19.8     No Fractional Shares. No fractional Shares shall be issued or delivered pursuant to the Plan or any Award. The Committee shall determine whether cash, Awards, or other property shall be issued or paid in lieu of fractional Shares or whether such fractional Shares or any rights thereto shall be forfeited or otherwise eliminated.

19.9     Retirement and Welfare Plans. The Awards under this Plans will not be included as “compensation” for purposes of computing benefits payable to any Participant under the Company’s retirement plans (both qualified and nonqualified) or welfare benefit plans unless such other plan expressly provides that such compensation shall be taken into account in computing a Participant’s benefit.

19.10     No Right to Continued Employment or Service. Participation in this Plan or the receipt of any Award shall not be construed as a promise or guarantee of future or continued employment, or as stating provisions or terms of employment. The Company and its employees recognize their mutual right to end their employment relationship at any time, and acknowledge that such relationship is one of employment-at-will. Regardless of the provisions of this Plan or of any Award Agreement, subject to the express terms and conditions of any applicable employment agreement or other services agreement, the Company may terminate the employment of any Employee or the services of any Consultant in its sole and absolute discretion and at any time and for any reason.

Article 20. Legal Construction

20.1     Gender and Number. Except where otherwise indicated by the context, any masculine term used herein also shall include the feminine, the plural shall include the singular, and the singular shall include the plural.

20.2     Severability. In the event any provision of the Plan shall be held illegal or invalid for any reason, the illegality or invalidity shall not affect the remaining parts of the Plan, and the Plan shall be construed and enforced as if the illegal or invalid provision had not been included.

20.3     Requirements of Law. The granting of Awards and the issuance of Shares under the Plan shall be subject to all applicable laws, rules, and regulations, and to such approvals by any governmental agencies or national securities exchanges as may be required. The Company shall receive the consideration required by law for the issuance of Awards under the Plan.
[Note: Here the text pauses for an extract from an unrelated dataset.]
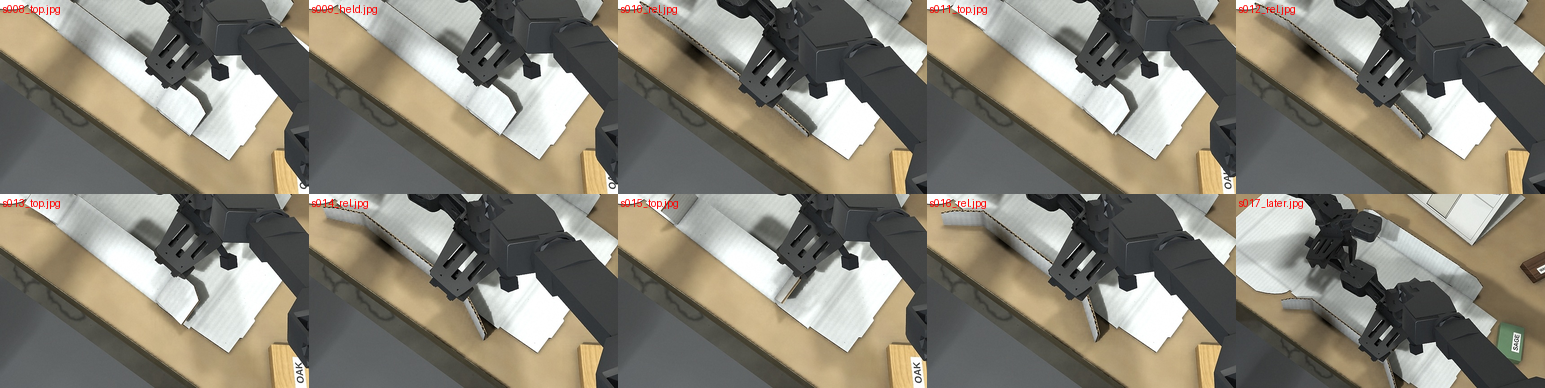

The inability of the Company to obtain authority from any regulatory body having jurisdiction, which authority is deemed by the Company’s counsel to be necessary to the lawful issuance and sale of any Shares hereunder, shall relieve the Company of any liability in respect of the failure to issue or sell such Shares as to which such requisite authority shall not have been obtained.

20.4     Securities Law Compliance. The Company may use reasonable endeavors to register Shares allotted pursuant to the exercise of an Award with the United States Securities and Exchange Commission or to effect compliance with the registration, qualification, and listing requirements of any national or foreign securities laws, stock exchange, or automated quotation system. With respect to Insiders, transactions under this Plan are intended to comply with all applicable conditions of Rule 16b-3 or its successors under the Exchange Act. To the extent any provision of the Plan or action by the Committee fails to so comply, it shall be deemed null and void, to the extent permitted by law and deemed advisable by the Committee.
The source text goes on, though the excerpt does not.